Pour un clip trop osé

Jemimah Kansiime, chanteuse ougandaise de 21 ans, connue sous le nom de scène évocateur de Panadol wa Basajja, littéralement « médicament pour les hommes », est accusée d’avoir enfreint une loi locale et controversée sur la pornographie.
Une vidéo sulfureuse
Fin septembre, le clip de son tube In ensolo Yange est mis en ligne sur Youtube. Il affiche aujourd’hui plus de 354 791 vues. Dans cette vidéo, on peut y voir Panadol wa Basajja se savonner de façon suggestive les fesses et le décolleté, seulement vêtue d’un string et d’un soutien-gorge. Un clip qui s’inscrit donc dans l’air de notre temps où ” talent artistique”  rime souvent avec sexualité et érotisme.
 Un pays conservateur
Seulement, en février dernier une loi qui interdit la promotion de la pornographie a été a été promulguée. Cette loi a créé au passage une forte polémique, car jugée excessive et vague. D’ailleurs, la Cour Constitutionnelle doit se prononcer définitivement sur cette dernière suite à une requête. La difficulté de la tâche réside dans le fait que le pays possède un ministère des mœurs qui a déjà censuré des vidéos clips de Madonna, Beyoncé ou encore Nicki Minaj.

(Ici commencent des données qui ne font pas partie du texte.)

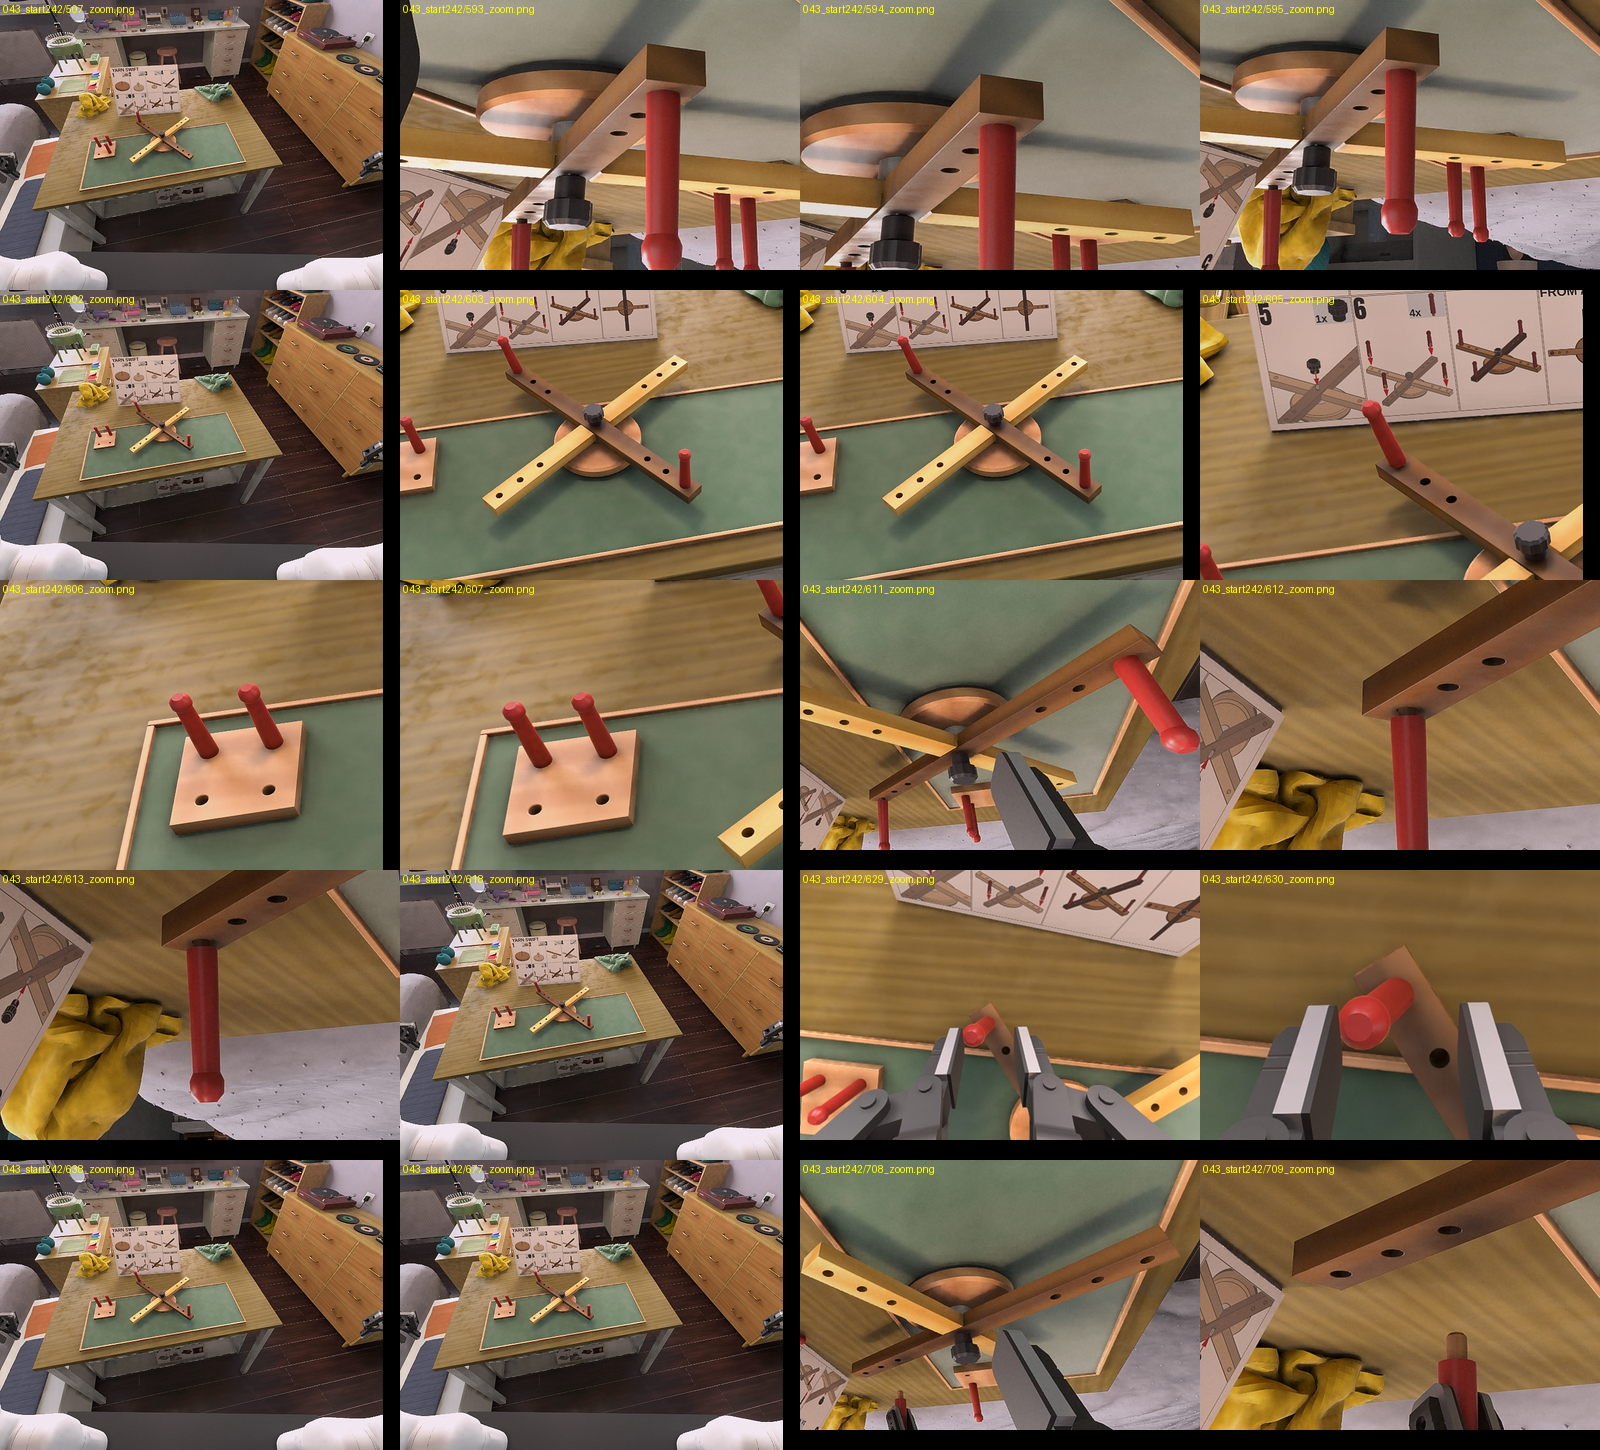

Panadol wa Basajja et son producteur ont été mis sous les verrous au mois de novembre, et ce pendant cinq semaines, avant d’être libérés dans l’attente de leur procès. Elle confiait récemment à l’AFP : « Lorsque j’ai tourné cette vidéo, je n’ai jamais eu l’intention de la destiner à des enfants, je l’ai faite pour des adultes. Je n’ai pas vendu ou distribué la chanson […]. Mes droits ont été bafoués, ma liberté d’expression a été bafouée ».